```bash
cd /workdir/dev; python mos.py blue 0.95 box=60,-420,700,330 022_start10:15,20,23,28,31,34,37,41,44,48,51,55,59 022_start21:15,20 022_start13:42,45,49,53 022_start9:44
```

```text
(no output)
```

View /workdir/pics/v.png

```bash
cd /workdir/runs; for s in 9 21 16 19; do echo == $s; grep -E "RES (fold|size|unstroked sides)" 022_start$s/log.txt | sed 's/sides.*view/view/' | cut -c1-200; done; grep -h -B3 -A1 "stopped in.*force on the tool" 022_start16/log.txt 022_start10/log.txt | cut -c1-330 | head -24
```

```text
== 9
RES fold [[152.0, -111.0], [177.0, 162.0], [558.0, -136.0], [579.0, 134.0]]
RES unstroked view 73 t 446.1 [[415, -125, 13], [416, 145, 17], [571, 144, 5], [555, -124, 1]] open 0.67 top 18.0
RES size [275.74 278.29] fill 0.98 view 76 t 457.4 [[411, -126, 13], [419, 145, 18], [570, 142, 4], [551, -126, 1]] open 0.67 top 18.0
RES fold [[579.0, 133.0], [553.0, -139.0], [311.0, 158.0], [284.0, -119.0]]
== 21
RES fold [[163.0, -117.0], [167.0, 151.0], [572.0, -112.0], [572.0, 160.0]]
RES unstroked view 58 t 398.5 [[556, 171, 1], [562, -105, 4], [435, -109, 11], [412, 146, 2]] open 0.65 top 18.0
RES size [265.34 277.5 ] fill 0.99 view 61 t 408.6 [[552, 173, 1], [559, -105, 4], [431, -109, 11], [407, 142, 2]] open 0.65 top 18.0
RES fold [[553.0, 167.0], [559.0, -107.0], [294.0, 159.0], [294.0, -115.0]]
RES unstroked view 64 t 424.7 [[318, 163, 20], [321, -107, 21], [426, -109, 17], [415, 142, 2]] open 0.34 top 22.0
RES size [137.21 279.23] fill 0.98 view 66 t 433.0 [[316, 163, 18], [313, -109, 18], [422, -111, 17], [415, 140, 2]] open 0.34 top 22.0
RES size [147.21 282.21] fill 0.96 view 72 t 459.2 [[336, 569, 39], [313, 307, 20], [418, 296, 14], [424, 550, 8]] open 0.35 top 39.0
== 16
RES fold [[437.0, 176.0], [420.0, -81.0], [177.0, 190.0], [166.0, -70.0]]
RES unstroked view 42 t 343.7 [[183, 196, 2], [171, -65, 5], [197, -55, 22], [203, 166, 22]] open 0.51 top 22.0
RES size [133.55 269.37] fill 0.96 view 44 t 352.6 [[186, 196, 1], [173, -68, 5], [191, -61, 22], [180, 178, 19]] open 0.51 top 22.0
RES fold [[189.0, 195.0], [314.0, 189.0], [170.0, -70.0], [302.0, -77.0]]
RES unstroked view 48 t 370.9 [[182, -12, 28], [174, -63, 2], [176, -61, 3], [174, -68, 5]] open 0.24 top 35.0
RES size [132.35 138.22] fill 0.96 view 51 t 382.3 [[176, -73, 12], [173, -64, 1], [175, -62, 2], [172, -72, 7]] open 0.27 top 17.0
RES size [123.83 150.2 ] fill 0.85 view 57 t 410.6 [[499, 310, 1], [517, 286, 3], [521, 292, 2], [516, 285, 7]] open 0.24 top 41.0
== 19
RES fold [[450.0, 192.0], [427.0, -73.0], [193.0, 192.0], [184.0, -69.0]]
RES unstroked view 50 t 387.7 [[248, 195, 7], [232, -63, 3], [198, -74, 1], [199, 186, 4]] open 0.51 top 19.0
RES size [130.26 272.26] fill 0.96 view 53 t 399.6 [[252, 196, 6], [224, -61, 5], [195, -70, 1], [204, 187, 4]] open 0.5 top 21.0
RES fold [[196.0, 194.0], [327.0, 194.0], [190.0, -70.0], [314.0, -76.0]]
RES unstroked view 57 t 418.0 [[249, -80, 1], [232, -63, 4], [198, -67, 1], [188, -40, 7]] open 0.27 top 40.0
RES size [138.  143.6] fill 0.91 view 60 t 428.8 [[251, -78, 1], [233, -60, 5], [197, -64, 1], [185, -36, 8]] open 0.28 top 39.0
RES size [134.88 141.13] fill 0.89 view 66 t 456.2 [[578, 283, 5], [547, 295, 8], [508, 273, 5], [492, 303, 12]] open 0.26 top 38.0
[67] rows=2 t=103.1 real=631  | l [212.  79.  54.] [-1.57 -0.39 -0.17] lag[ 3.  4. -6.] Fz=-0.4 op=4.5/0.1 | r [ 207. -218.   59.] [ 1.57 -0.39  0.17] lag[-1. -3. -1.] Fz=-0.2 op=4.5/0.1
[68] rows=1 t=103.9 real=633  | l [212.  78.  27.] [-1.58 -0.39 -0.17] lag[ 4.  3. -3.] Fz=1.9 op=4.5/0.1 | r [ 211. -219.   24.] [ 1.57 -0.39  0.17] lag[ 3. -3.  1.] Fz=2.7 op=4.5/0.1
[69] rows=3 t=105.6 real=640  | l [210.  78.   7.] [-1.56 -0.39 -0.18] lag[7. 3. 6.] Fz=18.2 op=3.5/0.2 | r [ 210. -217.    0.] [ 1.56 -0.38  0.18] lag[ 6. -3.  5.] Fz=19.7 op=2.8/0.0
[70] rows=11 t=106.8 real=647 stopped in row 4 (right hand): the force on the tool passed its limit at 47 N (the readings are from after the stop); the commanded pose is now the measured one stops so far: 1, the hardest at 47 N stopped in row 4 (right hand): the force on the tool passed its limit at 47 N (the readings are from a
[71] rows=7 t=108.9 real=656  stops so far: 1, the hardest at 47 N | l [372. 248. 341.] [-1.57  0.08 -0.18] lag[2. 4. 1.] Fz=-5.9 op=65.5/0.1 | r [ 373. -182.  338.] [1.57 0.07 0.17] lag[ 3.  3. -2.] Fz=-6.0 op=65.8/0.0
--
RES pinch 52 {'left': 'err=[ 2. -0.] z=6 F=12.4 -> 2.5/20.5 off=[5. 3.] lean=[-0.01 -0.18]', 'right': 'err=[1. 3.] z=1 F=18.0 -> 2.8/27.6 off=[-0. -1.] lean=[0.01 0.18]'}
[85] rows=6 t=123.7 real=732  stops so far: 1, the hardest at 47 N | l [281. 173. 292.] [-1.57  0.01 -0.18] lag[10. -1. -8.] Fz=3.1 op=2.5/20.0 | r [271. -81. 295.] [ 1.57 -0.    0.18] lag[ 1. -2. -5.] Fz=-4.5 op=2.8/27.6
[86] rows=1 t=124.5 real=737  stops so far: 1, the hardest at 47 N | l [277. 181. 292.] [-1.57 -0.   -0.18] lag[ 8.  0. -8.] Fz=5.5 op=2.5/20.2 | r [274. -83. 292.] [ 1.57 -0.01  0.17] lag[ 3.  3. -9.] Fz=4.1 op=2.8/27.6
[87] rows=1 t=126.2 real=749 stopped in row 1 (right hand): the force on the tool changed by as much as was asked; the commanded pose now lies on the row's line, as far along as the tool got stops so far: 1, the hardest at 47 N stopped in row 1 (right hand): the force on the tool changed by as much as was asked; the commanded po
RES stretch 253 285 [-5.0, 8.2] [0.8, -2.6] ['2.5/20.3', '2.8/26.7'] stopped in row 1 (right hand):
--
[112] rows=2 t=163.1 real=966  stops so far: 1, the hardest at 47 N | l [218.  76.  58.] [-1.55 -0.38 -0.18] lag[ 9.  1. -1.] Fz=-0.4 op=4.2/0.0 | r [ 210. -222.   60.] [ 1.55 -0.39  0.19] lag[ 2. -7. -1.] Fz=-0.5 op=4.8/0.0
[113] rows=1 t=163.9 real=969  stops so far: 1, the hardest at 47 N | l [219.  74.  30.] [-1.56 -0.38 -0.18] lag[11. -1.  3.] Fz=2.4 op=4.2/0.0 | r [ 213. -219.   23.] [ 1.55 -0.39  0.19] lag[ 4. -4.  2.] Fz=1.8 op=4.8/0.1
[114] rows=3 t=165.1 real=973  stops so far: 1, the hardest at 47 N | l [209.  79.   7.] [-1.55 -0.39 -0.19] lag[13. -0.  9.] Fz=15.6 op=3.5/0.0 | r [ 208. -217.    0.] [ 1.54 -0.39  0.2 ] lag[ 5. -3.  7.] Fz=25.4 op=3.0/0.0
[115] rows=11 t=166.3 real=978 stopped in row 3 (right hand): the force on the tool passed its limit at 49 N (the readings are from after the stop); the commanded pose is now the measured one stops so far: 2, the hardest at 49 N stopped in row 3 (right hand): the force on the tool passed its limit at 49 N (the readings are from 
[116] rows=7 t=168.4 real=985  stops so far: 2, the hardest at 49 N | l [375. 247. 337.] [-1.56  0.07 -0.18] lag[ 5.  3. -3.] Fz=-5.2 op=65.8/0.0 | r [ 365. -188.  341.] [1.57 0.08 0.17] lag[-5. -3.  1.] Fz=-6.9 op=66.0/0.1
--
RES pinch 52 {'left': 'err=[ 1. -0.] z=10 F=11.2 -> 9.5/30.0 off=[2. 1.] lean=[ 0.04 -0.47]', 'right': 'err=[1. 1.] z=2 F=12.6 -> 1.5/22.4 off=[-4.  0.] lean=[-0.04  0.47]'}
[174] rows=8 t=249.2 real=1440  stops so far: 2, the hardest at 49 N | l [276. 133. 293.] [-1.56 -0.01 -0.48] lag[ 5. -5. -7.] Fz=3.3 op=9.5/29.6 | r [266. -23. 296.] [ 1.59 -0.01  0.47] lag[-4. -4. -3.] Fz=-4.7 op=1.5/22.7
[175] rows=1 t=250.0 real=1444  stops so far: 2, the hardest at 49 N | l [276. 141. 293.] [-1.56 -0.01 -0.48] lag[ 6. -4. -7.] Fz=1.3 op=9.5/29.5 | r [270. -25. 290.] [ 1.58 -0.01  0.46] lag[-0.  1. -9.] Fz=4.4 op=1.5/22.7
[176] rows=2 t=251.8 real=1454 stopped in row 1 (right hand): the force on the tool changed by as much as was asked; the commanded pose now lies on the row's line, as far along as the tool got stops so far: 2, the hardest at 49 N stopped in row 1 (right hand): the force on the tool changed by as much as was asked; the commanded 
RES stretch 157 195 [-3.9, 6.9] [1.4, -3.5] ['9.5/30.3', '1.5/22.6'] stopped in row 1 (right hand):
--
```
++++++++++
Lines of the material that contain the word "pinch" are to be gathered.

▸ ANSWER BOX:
RES pinch 52 {'left': 'err=[ 2. -0.] z=6 F=12.4 -> 2.5/20.5 off=[5. 3.] lean=[-0.01 -0.18]', 'right': 'err=[1. 3.] z=1 F=18.0 -> 2.8/27.6 off=[-0. -1.] lean=[0.01 0.18]'}
RES pinch 52 {'left': 'err=[ 1. -0.] z=10 F=11.2 -> 9.5/30.0 off=[2. 1.] lean=[ 0.04 -0.47]', 'right': 'err=[1. 1.] z=2 F=12.6 -> 1.5/22.4 off=[-4.  0.] lean=[-0.04  0.47]'}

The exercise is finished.